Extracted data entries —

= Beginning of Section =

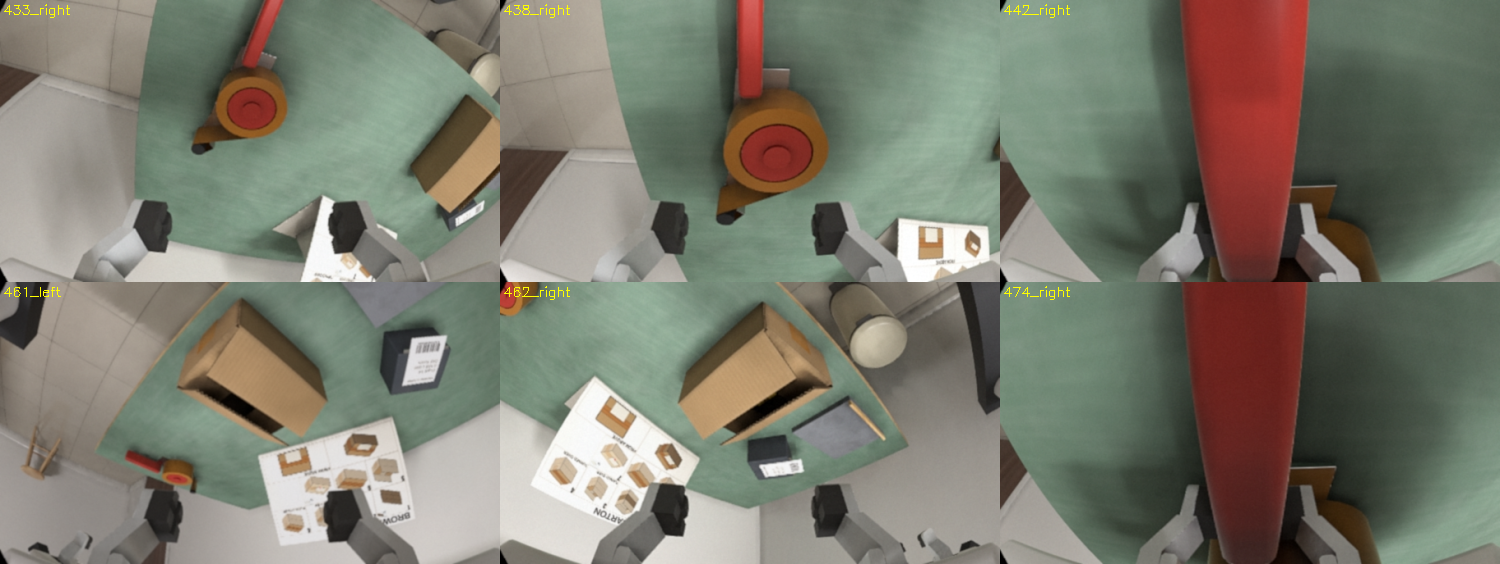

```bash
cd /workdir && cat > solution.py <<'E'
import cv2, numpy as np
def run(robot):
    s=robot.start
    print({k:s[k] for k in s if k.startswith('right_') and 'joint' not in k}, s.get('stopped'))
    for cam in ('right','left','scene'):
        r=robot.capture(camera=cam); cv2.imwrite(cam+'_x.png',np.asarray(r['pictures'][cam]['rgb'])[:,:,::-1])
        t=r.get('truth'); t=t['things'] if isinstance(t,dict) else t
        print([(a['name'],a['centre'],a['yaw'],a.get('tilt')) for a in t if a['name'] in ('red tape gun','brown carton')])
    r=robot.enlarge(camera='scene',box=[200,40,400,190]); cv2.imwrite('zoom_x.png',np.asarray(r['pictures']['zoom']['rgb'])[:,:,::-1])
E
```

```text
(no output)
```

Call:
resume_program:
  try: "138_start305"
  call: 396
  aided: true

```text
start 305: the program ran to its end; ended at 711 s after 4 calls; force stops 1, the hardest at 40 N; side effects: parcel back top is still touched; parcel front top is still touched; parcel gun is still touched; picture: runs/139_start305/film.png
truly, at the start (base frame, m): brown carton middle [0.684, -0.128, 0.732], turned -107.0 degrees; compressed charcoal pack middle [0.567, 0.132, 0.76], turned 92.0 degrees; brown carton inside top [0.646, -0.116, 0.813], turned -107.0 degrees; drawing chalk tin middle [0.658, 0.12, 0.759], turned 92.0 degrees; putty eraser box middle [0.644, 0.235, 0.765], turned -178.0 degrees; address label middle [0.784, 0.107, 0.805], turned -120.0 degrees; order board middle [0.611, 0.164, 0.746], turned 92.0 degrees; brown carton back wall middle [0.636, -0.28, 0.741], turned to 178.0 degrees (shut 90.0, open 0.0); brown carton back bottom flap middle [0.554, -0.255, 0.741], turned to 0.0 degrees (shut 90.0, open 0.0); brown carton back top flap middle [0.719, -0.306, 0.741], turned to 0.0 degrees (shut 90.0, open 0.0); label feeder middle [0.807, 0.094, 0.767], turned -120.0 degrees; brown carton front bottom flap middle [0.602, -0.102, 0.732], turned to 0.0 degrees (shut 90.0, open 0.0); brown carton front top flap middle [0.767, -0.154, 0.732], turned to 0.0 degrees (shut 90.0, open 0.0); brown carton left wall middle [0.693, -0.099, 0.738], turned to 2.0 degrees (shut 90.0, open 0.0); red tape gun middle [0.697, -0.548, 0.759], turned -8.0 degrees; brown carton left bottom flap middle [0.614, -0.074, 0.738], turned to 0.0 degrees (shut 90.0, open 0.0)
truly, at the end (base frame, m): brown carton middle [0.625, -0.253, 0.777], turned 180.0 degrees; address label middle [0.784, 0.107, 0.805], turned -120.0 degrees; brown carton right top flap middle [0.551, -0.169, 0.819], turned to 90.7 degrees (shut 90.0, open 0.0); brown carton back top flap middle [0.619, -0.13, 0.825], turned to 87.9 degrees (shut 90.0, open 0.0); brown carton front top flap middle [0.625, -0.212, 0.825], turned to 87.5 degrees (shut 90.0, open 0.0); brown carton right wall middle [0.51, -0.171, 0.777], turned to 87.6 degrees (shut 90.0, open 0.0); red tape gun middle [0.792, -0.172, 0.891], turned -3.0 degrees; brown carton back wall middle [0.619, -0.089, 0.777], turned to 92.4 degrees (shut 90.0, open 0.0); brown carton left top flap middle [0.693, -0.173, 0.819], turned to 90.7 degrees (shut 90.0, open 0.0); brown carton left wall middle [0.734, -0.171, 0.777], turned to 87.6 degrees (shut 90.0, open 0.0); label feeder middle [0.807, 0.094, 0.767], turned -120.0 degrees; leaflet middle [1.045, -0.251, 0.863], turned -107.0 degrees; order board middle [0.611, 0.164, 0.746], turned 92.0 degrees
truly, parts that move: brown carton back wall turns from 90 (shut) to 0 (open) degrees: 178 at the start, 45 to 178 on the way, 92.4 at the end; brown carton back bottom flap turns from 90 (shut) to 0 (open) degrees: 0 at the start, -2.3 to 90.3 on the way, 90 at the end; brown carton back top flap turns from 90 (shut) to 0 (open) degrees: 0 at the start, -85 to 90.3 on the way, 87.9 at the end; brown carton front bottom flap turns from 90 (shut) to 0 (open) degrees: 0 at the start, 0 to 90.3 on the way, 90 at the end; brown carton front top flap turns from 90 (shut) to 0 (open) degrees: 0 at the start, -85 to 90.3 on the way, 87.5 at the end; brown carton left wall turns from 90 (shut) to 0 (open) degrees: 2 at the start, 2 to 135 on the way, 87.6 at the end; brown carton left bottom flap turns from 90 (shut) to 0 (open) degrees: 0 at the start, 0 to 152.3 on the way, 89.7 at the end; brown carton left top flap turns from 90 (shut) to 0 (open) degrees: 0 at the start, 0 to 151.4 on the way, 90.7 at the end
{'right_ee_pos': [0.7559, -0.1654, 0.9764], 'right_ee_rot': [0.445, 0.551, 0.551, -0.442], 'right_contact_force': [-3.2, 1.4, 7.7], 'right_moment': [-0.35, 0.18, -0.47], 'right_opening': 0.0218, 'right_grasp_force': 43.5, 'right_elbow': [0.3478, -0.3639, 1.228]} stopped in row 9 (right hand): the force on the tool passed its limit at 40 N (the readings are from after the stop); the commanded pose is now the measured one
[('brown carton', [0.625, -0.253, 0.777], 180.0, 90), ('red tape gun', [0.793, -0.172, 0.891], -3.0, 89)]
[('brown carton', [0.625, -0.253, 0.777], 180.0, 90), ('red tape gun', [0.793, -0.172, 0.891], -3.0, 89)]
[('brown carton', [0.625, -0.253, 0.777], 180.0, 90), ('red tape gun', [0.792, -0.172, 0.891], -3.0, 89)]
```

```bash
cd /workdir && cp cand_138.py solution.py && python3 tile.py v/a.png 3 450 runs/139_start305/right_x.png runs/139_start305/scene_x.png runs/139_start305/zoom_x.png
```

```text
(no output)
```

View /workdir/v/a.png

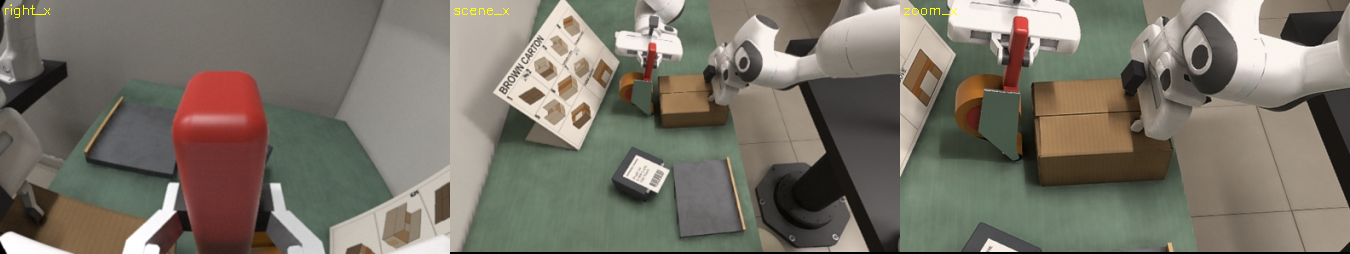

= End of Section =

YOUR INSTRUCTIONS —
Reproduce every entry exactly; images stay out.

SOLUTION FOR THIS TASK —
```bash
cd /workdir && cat > solution.py <<'E'
import cv2, numpy as np
def run(robot):
    s=robot.start
    print({k:s[k] for k in s if k.startswith('right_') and 'joint' not in k}, s.get('stopped'))
    for cam in ('right','left','scene'):
        r=robot.capture(camera=cam); cv2.imwrite(cam+'_x.png',np.asarray(r['pictures'][cam]['rgb'])[:,:,::-1])
        t=r.get('truth'); t=t['things'] if isinstance(t,dict) else t
        print([(a['name'],a['centre'],a['yaw'],a.get('tilt')) for a in t if a['name'] in ('red tape gun','brown carton')])
    r=robot.enlarge(camera='scene',box=[200,40,400,190]); cv2.imwrite('zoom_x.png',np.asarray(r['pictures']['zoom']['rgb'])[:,:,::-1])
E
```

```text
(no output)
```

Call:
resume_program:
  try: "138_start305"
  call: 396
  aided: true

```text
start 305: the program ran to its end; ended at 711 s after 4 calls; force stops 1, the hardest at 40 N; side effects: parcel back top is still touched; parcel front top is still touched; parcel gun is still touched; picture: runs/139_start305/film.png
truly, at the start (base frame, m): brown carton middle [0.684, -0.128, 0.732], turned -107.0 degrees; compressed charcoal pack middle [0.567, 0.132, 0.76], turned 92.0 degrees; brown carton inside top [0.646, -0.116, 0.813], turned -107.0 degrees; drawing chalk tin middle [0.658, 0.12, 0.759], turned 92.0 degrees; putty eraser box middle [0.644, 0.235, 0.765], turned -178.0 degrees; address label middle [0.784, 0.107, 0.805], turned -120.0 degrees; order board middle [0.611, 0.164, 0.746], turned 92.0 degrees; brown carton back wall middle [0.636, -0.28, 0.741], turned to 178.0 degrees (shut 90.0, open 0.0); brown carton back bottom flap middle [0.554, -0.255, 0.741], turned to 0.0 degrees (shut 90.0, open 0.0); brown carton back top flap middle [0.719, -0.306, 0.741], turned to 0.0 degrees (shut 90.0, open 0.0); label feeder middle [0.807, 0.094, 0.767], turned -120.0 degrees; brown carton front bottom flap middle [0.602, -0.102, 0.732], turned to 0.0 degrees (shut 90.0, open 0.0); brown carton front top flap middle [0.767, -0.154, 0.732], turned to 0.0 degrees (shut 90.0, open 0.0); brown carton left wall middle [0.693, -0.099, 0.738], turned to 2.0 degrees (shut 90.0, open 0.0); red tape gun middle [0.697, -0.548, 0.759], turned -8.0 degrees; brown carton left bottom flap middle [0.614, -0.074, 0.738], turned to 0.0 degrees (shut 90.0, open 0.0)
truly, at the end (base frame, m): brown carton middle [0.625, -0.253, 0.777], turned 180.0 degrees; address label middle [0.784, 0.107, 0.805], turned -120.0 degrees; brown carton right top flap middle [0.551, -0.169, 0.819], turned to 90.7 degrees (shut 90.0, open 0.0); brown carton back top flap middle [0.619, -0.13, 0.825], turned to 87.9 degrees (shut 90.0, open 0.0); brown carton front top flap middle [0.625, -0.212, 0.825], turned to 87.5 degrees (shut 90.0, open 0.0); brown carton right wall middle [0.51, -0.171, 0.777], turned to 87.6 degrees (shut 90.0, open 0.0); red tape gun middle [0.792, -0.172, 0.891], turned -3.0 degrees; brown carton back wall middle [0.619, -0.089, 0.777], turned to 92.4 degrees (shut 90.0, open 0.0); brown carton left top flap middle [0.693, -0.173, 0.819], turned to 90.7 degrees (shut 90.0, open 0.0); brown carton left wall middle [0.734, -0.171, 0.777], turned to 87.6 degrees (shut 90.0, open 0.0); label feeder middle [0.807, 0.094, 0.767], turned -120.0 degrees; leaflet middle [1.045, -0.251, 0.863], turned -107.0 degrees; order board middle [0.611, 0.164, 0.746], turned 92.0 degrees
truly, parts that move: brown carton back wall turns from 90 (shut) to 0 (open) degrees: 178 at the start, 45 to 178 on the way, 92.4 at the end; brown carton back bottom flap turns from 90 (shut) to 0 (open) degrees: 0 at the start, -2.3 to 90.3 on the way, 90 at the end; brown carton back top flap turns from 90 (shut) to 0 (open) degrees: 0 at the start, -85 to 90.3 on the way, 87.9 at the end; brown carton front bottom flap turns from 90 (shut) to 0 (open) degrees: 0 at the start, 0 to 90.3 on the way, 90 at the end; brown carton front top flap turns from 90 (shut) to 0 (open) degrees: 0 at the start, -85 to 90.3 on the way, 87.5 at the end; brown carton left wall turns from 90 (shut) to 0 (open) degrees: 2 at the start, 2 to 135 on the way, 87.6 at the end; brown carton left bottom flap turns from 90 (shut) to 0 (open) degrees: 0 at the start, 0 to 152.3 on the way, 89.7 at the end; brown carton left top flap turns from 90 (shut) to 0 (open) degrees: 0 at the start, 0 to 151.4 on the way, 90.7 at the end
{'right_ee_pos': [0.7559, -0.1654, 0.9764], 'right_ee_rot': [0.445, 0.551, 0.551, -0.442], 'right_contact_force': [-3.2, 1.4, 7.7], 'right_moment': [-0.35, 0.18, -0.47], 'right_opening': 0.0218, 'right_grasp_force': 43.5, 'right_elbow': [0.3478, -0.3639, 1.228]} stopped in row 9 (right hand): the force on the tool passed its limit at 40 N (the readings are from after the stop); the commanded pose is now the measured one
[('brown carton', [0.625, -0.253, 0.777], 180.0, 90), ('red tape gun', [0.793, -0.172, 0.891], -3.0, 89)]
[('brown carton', [0.625, -0.253, 0.777], 180.0, 90), ('red tape gun', [0.793, -0.172, 0.891], -3.0, 89)]
[('brown carton', [0.625, -0.253, 0.777], 180.0, 90), ('red tape gun', [0.792, -0.172, 0.891], -3.0, 89)]
```

```bash
cd /workdir && cp cand_138.py solution.py && python3 tile.py v/a.png 3 450 runs/139_start305/right_x.png runs/139_start305/scene_x.png runs/139_start305/zoom_x.png
```

```text
(no output)
```

View /workdir/v/a.png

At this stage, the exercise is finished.